После этого случая он на Лизу и правда не смотрел.
Она вышла в промозглую осеннюю сырость. Накрапывал мелкий льдистый дождик, в уцелевших печных трубах тоскливо завывал ветер, яростно рвал красный стяг на колокольне собора, деревья тревожно шумели голыми ветвями. Первый, некрепкий ещё морозец сковал тонкой корочкой льда остатки травы, а под подошвами кирзовых сапог хлюпали грязь и слякоть. Совсем скоро должна была начаться операция по прорыву блокады, и с каждым днём Лиза волновалась всё сильнее. Немцы прочно сидели на своих позициях и не собирались уступать и клочка земли - ведь Ленинград был стратегически важным объектом.
Из темноты вынырнул Елесин и коротко козырнул, вскинув руку к потрёпанной шапке-ушанке.
- Здравия желаю, товарищ старший лейтенант!
- Привет, Вить.
Он выудил из внутреннего кармана подмокшую самокрутку.
- Зябко нынче. А варежек у меня нет.
Лиза промолчала. Елесин зажал самокрутку зубами, чиркнул спичкой и тихо чертыхнулся: дождь затушил огонёк, не дав разгореться. Он бросил спичку на землю и вытащил из коробка другую. Красные от холода пальцы не повиновались ему.
- Что там дозор? - спросила Лиза.
Елесин наконец сумел прикурить и с явным наслаждением сделал глубокую затяжку.

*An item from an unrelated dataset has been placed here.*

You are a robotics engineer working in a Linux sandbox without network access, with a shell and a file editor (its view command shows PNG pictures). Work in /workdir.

- А что они, стоят, глядят. Никого нет навродь. Дрыхнет немчура.
Майор Конев уже не спал, сидел в штабном помещении, внимательно просматривая какие-то бумажки. Руки его были перебинтованы. От нервного перенапряжения на ладонях и пальцах выскакивали гнойные волдыри. Военврач обрабатывал их какой-то белой вонючей мазью, но они лезли снова. В конце концов Конев велел просто крепко перевязывать их, несмотря на уговоры врача. Тот утверждал, что у майора открылась сильнейшая экзема, требующая незамедлительного лечения, но командир просто отмахивался от его наставлений.
- Не до лечения сейчас, - сухо говорил он. - Ленинград освободим, немца выгоним, потом и лечиться будем.